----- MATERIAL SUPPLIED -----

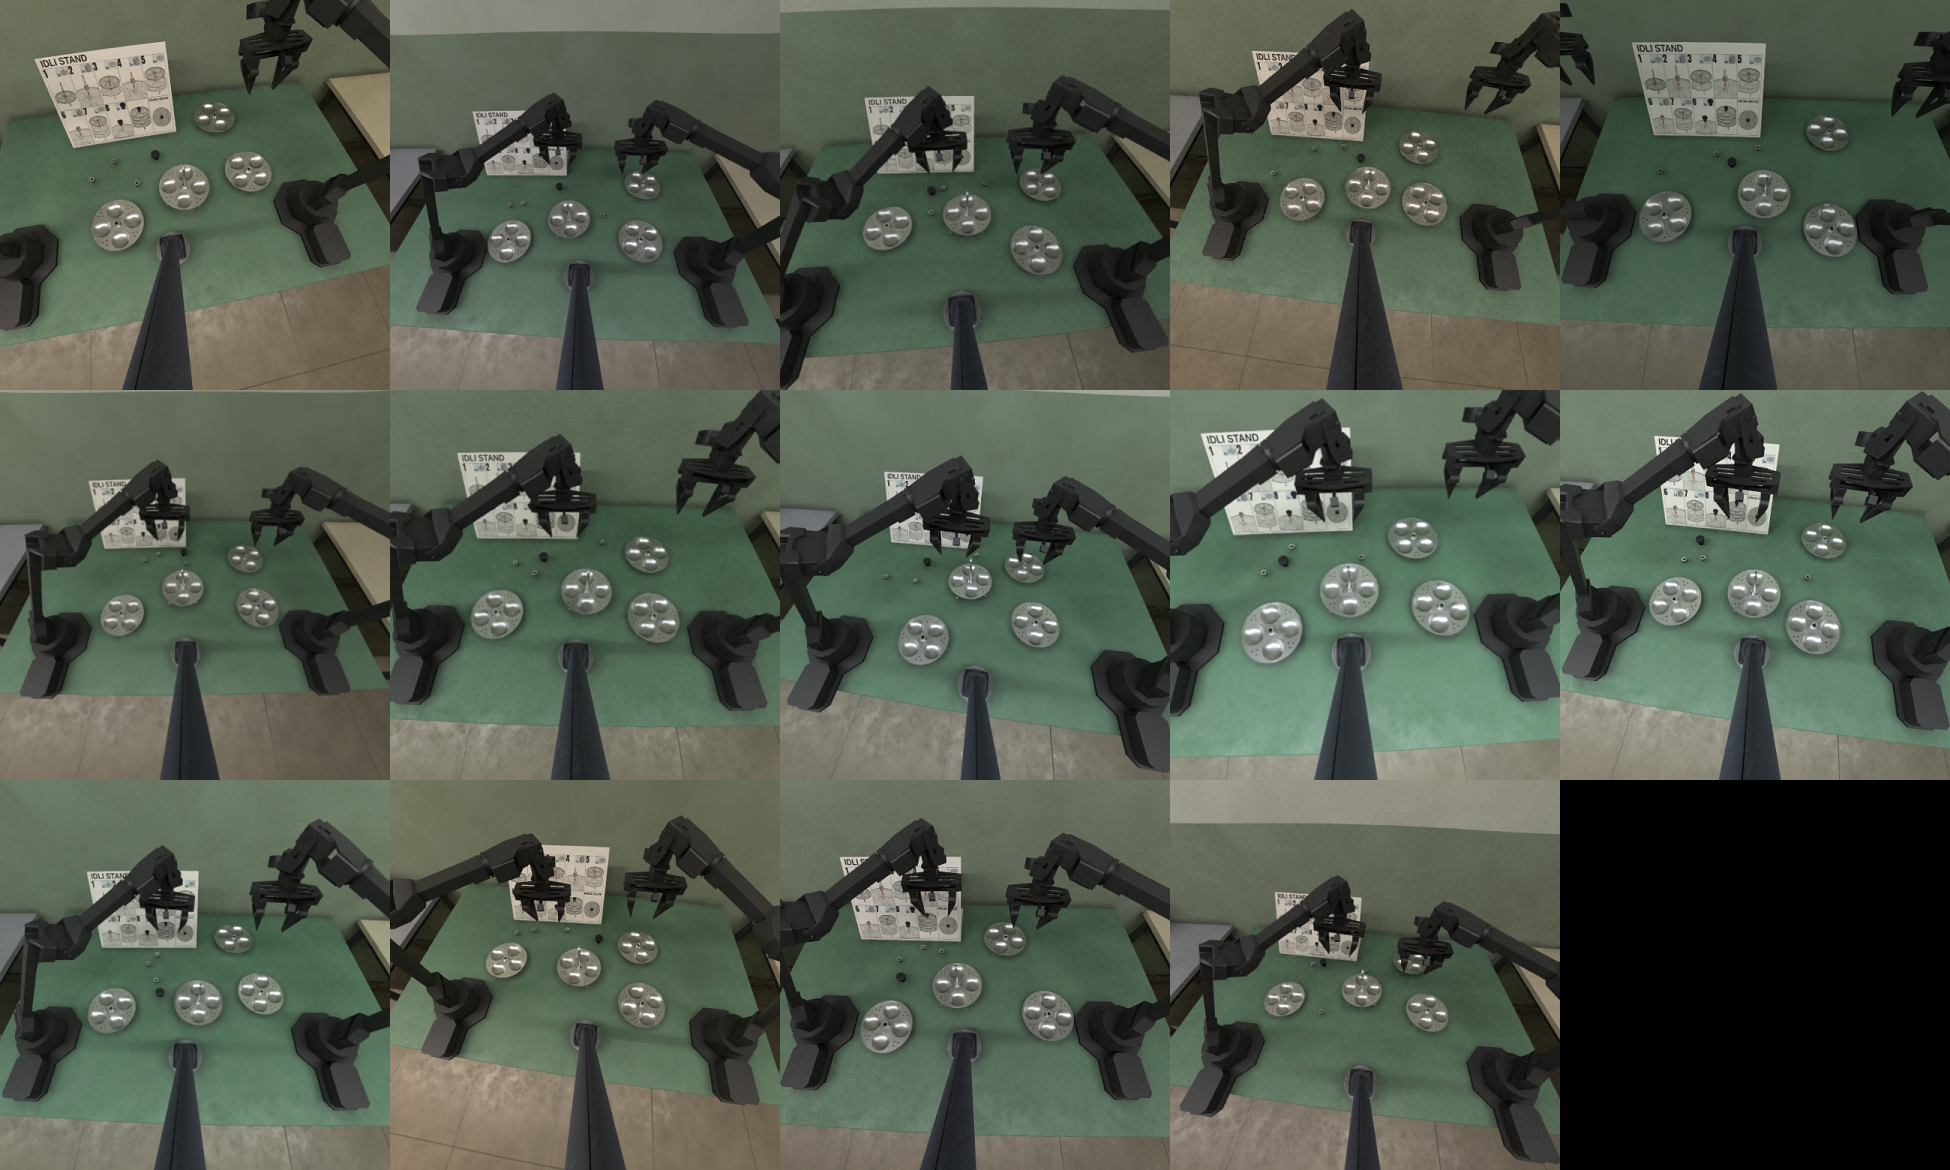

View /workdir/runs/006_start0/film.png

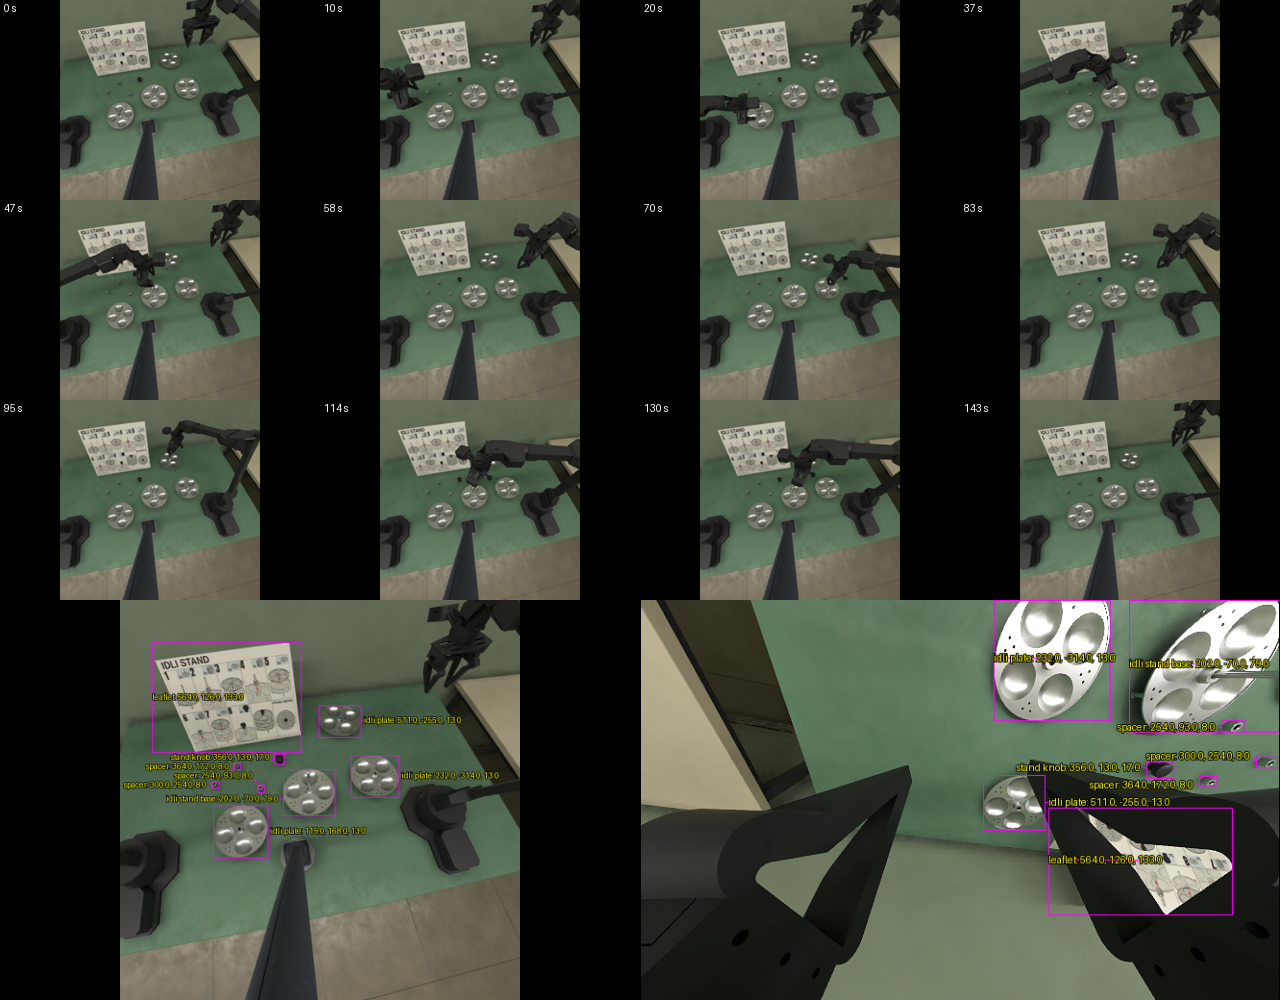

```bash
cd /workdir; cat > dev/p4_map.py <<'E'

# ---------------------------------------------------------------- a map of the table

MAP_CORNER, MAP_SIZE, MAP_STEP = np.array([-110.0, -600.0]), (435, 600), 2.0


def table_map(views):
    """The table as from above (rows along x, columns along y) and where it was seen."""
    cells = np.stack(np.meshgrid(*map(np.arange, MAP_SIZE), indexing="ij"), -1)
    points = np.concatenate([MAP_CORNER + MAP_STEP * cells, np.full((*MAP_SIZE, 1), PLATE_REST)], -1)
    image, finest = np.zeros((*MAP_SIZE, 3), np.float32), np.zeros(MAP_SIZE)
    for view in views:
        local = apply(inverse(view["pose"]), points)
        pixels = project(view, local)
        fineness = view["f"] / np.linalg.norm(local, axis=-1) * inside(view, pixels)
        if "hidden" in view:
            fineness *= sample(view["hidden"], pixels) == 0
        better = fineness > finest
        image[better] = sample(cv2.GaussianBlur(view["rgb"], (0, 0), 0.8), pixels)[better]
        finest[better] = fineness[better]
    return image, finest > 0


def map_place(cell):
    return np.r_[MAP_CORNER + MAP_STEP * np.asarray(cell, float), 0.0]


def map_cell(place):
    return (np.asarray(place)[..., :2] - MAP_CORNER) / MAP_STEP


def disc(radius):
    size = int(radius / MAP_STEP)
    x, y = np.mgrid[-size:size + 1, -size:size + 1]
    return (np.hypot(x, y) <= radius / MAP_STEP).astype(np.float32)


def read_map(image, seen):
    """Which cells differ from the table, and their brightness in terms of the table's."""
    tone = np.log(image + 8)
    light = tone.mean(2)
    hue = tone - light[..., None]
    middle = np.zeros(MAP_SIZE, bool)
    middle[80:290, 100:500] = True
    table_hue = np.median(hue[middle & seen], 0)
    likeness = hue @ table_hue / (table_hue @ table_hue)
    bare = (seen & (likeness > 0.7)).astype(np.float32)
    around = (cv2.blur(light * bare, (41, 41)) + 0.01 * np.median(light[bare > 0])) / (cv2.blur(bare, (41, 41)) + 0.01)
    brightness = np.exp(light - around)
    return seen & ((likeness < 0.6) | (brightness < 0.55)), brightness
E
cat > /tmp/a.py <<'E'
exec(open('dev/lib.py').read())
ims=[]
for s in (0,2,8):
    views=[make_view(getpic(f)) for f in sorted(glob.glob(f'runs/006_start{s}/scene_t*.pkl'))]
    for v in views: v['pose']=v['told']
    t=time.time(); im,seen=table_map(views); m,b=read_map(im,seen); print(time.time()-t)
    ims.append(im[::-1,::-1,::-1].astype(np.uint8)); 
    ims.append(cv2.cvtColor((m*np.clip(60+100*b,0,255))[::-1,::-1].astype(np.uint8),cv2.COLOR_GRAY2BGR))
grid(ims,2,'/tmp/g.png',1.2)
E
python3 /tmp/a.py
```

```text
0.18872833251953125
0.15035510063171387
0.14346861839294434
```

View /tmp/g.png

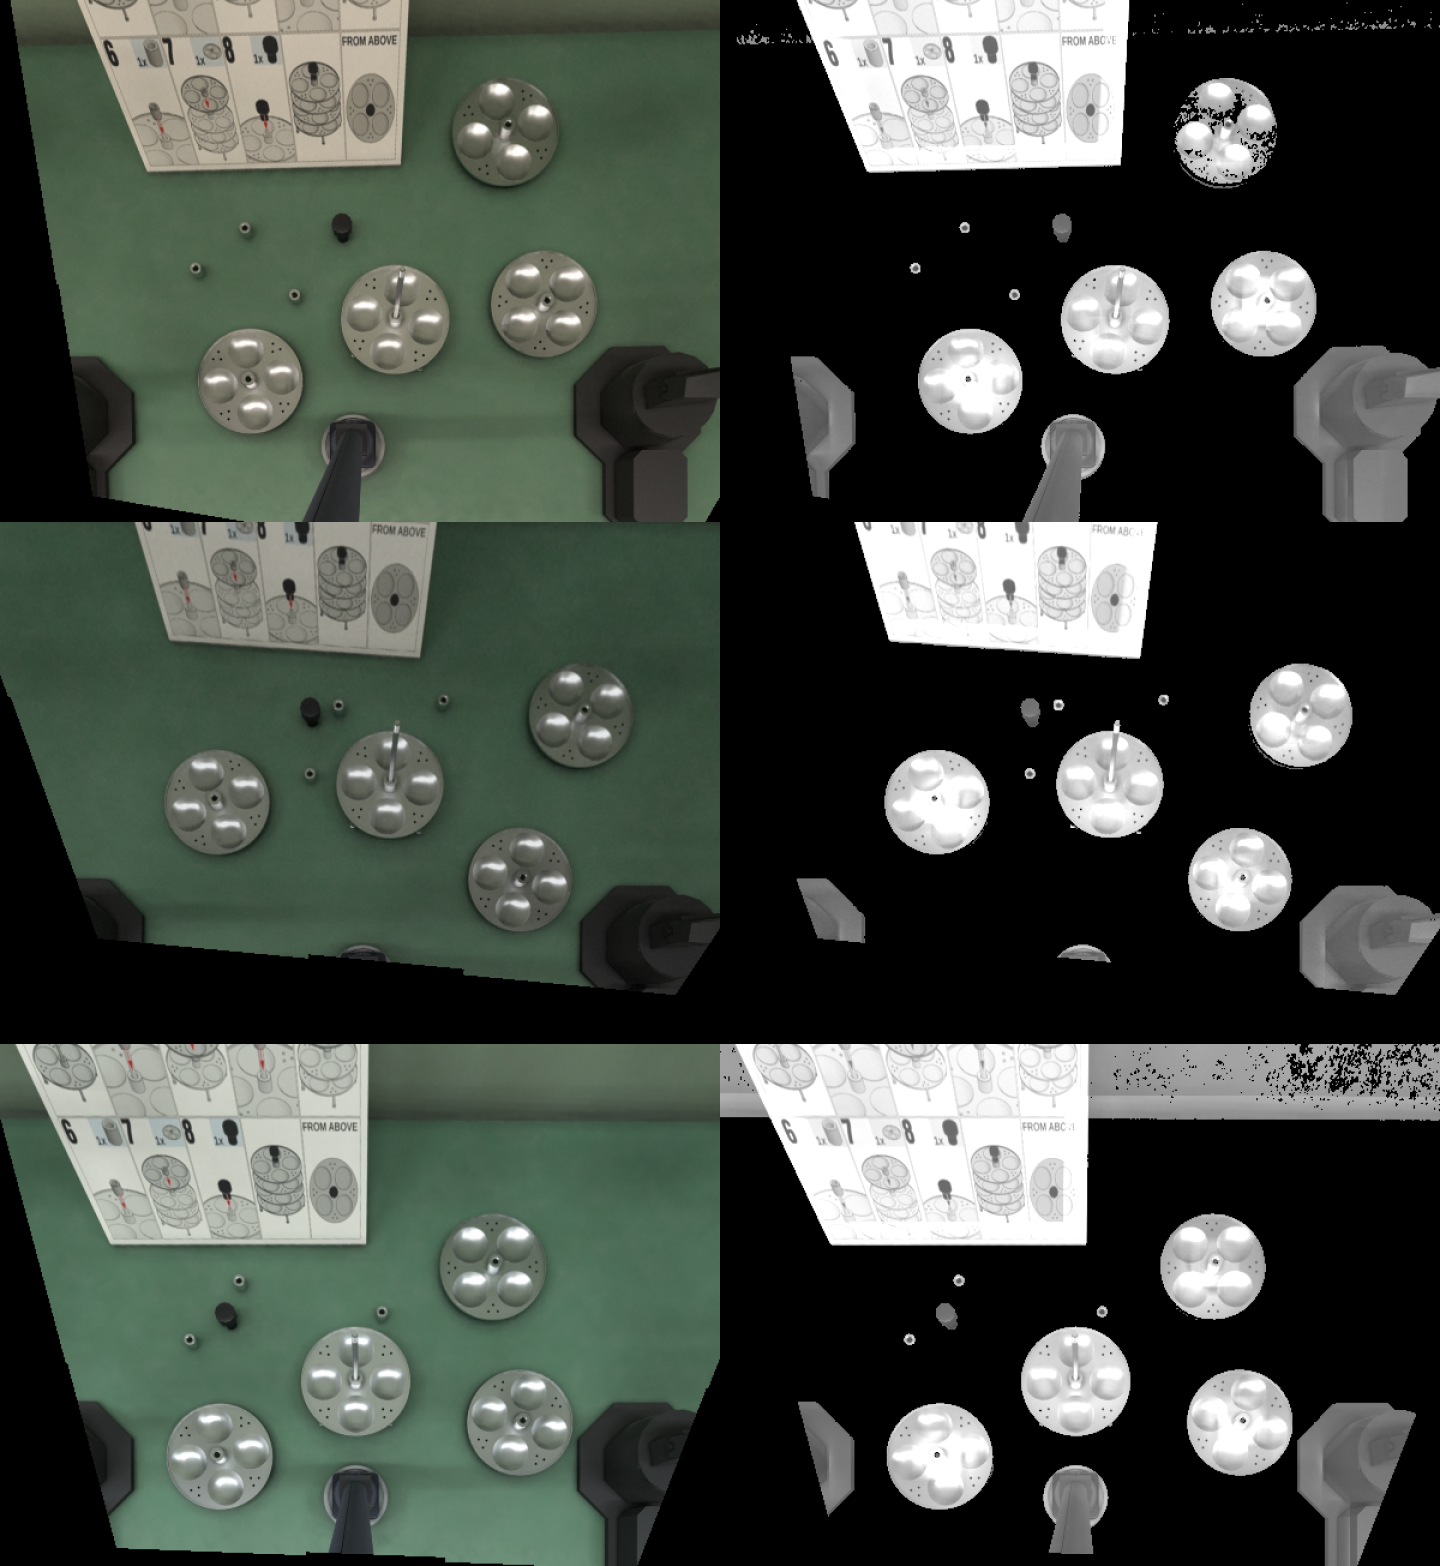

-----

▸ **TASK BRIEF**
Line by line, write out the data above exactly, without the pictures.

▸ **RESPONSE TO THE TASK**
View /workdir/runs/006_start0/film.png


```bash
cd /workdir; cat > dev/p4_map.py <<'E'

# ---------------------------------------------------------------- a map of the table

MAP_CORNER, MAP_SIZE, MAP_STEP = np.array([-110.0, -600.0]), (435, 600), 2.0


def table_map(views):
    """The table as from above (rows along x, columns along y) and where it was seen."""
    cells = np.stack(np.meshgrid(*map(np.arange, MAP_SIZE), indexing="ij"), -1)
    points = np.concatenate([MAP_CORNER + MAP_STEP * cells, np.full((*MAP_SIZE, 1), PLATE_REST)], -1)
    image, finest = np.zeros((*MAP_SIZE, 3), np.float32), np.zeros(MAP_SIZE)
    for view in views:
        local = apply(inverse(view["pose"]), points)
        pixels = project(view, local)
        fineness = view["f"] / np.linalg.norm(local, axis=-1) * inside(view, pixels)
        if "hidden" in view:
            fineness *= sample(view["hidden"], pixels) == 0
        better = fineness > finest
        image[better] = sample(cv2.GaussianBlur(view["rgb"], (0, 0), 0.8), pixels)[better]
        finest[better] = fineness[better]
    return image, finest > 0


def map_place(cell):
    return np.r_[MAP_CORNER + MAP_STEP * np.asarray(cell, float), 0.0]


def map_cell(place):
    return (np.asarray(place)[..., :2] - MAP_CORNER) / MAP_STEP


def disc(radius):
    size = int(radius / MAP_STEP)
    x, y = np.mgrid[-size:size + 1, -size:size + 1]
    return (np.hypot(x, y) <= radius / MAP_STEP).astype(np.float32)


def read_map(image, seen):
    """Which cells differ from the table, and their brightness in terms of the table's."""
    tone = np.log(image + 8)
    light = tone.mean(2)
    hue = tone - light[..., None]
    middle = np.zeros(MAP_SIZE, bool)
    middle[80:290, 100:500] = True
    table_hue = np.median(hue[middle & seen], 0)
    likeness = hue @ table_hue / (table_hue @ table_hue)
    bare = (seen & (likeness > 0.7)).astype(np.float32)
    around = (cv2.blur(light * bare, (41, 41)) + 0.01 * np.median(light[bare > 0])) / (cv2.blur(bare, (41, 41)) + 0.01)
    brightness = np.exp(light - around)
    return seen & ((likeness < 0.6) | (brightness < 0.55)), brightness
E
cat > /tmp/a.py <<'E'
exec(open('dev/lib.py').read())
ims=[]
for s in (0,2,8):
    views=[make_view(getpic(f)) for f in sorted(glob.glob(f'runs/006_start{s}/scene_t*.pkl'))]
    for v in views: v['pose']=v['told']
    t=time.time(); im,seen=table_map(views); m,b=read_map(im,seen); print(time.time()-t)
    ims.append(im[::-1,::-1,::-1].astype(np.uint8)); 
    ims.append(cv2.cvtColor((m*np.clip(60+100*b,0,255))[::-1,::-1].astype(np.uint8),cv2.COLOR_GRAY2BGR))
grid(ims,2,'/tmp/g.png',1.2)
E
python3 /tmp/a.py
```

```text
0.18872833251953125
0.15035510063171387
0.14346861839294434
```

View /tmp/g.png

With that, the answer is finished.